Doctor reports early treatment / research papers advancing Covid treatment protocols suppressed.

Sasha Latypova interviews Dr. Sabin Hazan
Sasha Latypova interviews Dr. Sabin Hazan on protecting against Covid infections with a healthy gut biome

In this very interesting interview, we are introduced to one of the foundations for natural health, gut health, or the healthy condition of a well working digestive system. Dr. Sabine Hazan lays out a fascinating story. As a front line doctor that actually treated her patients for Covid infections, she ran 3 different protocols involving hydroxy chloroquine, and Ivermectin, and witnessed what she calls a ‘crime’ , the suppression of the science that advanced treatment protocols for Covid infections.

Green Liberty supports freedom for doctors to practice medicine. Dr. Hazan was one of the few doctors to actually treat Covid infections. In her practice she homes in on fecal matter to show the importance of healthy gut biome to ward off covid infection.

Green Liberty supports integrative / holistic medicine for all and would add knowledge of micro-biome as an element to test for in natural health defense. Medicare for All should mean access to integrative health practices. Each patient is holistically treated and as a baseline measure evaluated for metabolic health as well as evaluated for a health gut biome, and environmental factors as well.

Sasha Latypova, as always, brings an incredible intelligence to a demand for truth and accountability for the Federal Covid Response and its deployment of Covid vaccine counter measures.

Follow the link to Sasha Latypova’s reflection on her interview with Dr. Hazan, find her essay and the link to the interview.

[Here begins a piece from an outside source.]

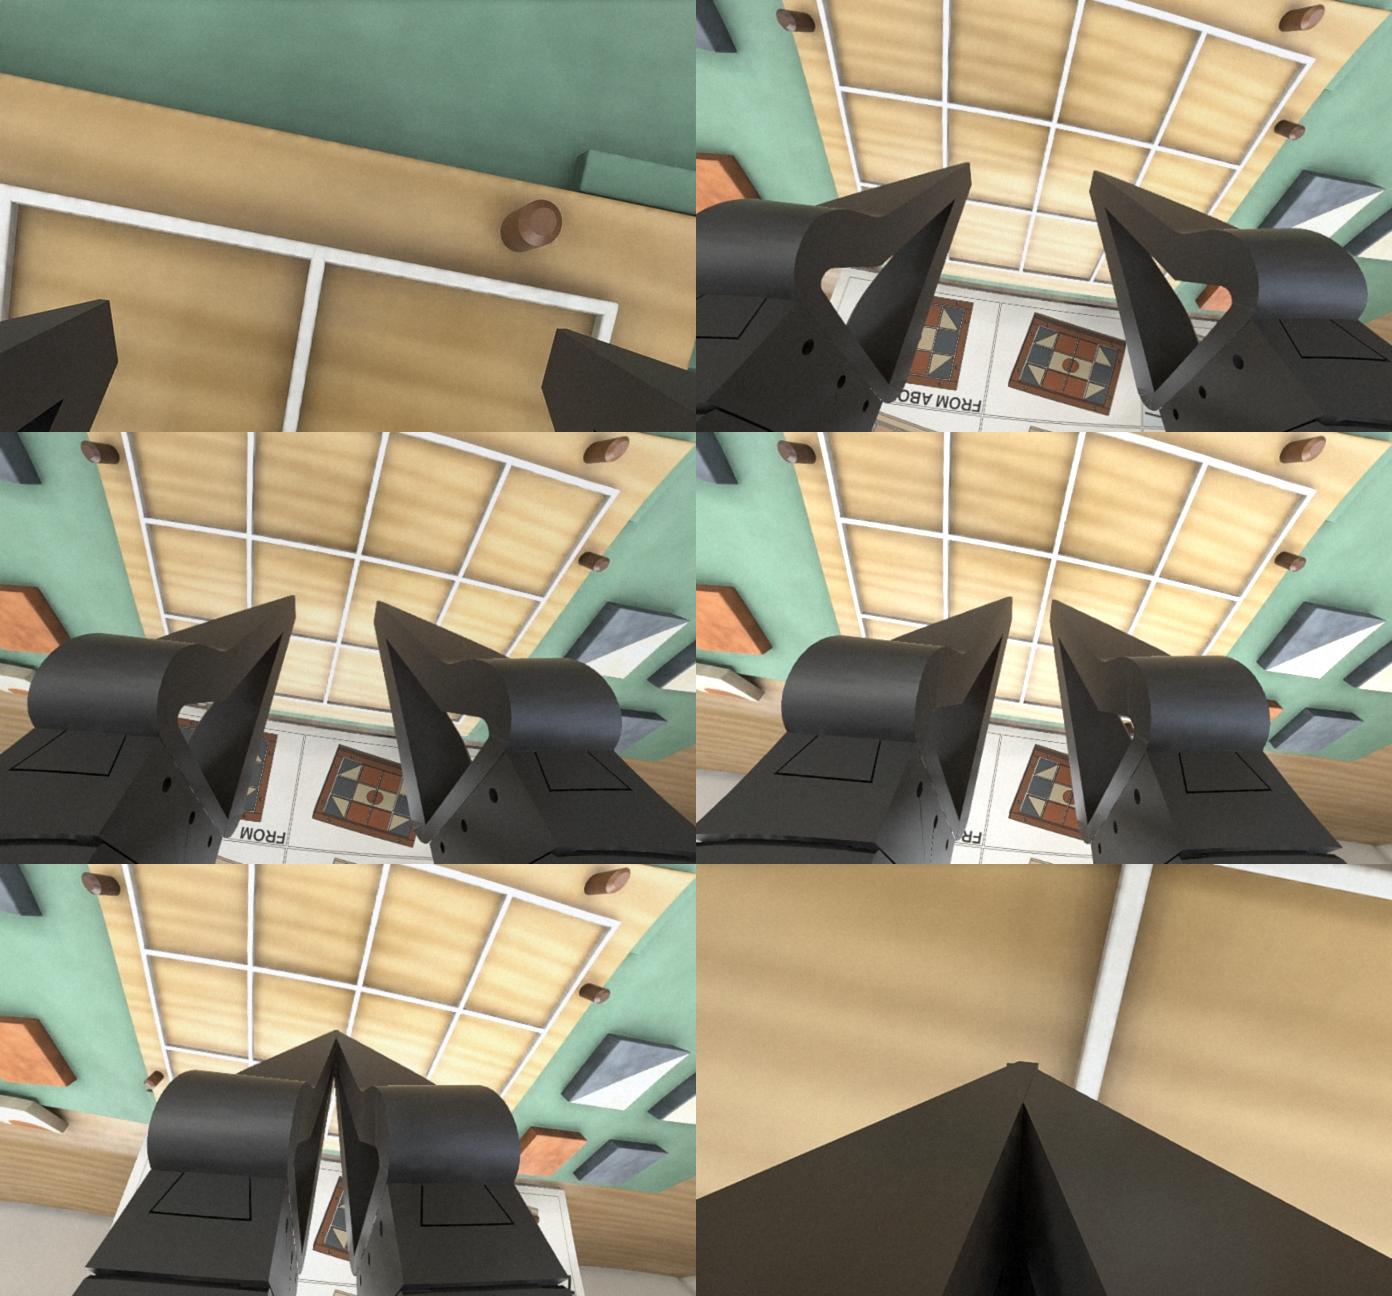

Time did not allow Sasha to discus the records of the genetic sequences of the SARS Cov2 the doctor collected from her patients in the early days of the SARS Cov2. Her scientific study of fecal matter provides a window into the various genomic mutations, or variants of SARS Cov2 her patients were encountering. She collected whole specimen of virus in her patients and has a built a database, or a catalogue of virus specimens which could make for an interesting report on the mutational rate of the virus, and the variant types showing up at the time.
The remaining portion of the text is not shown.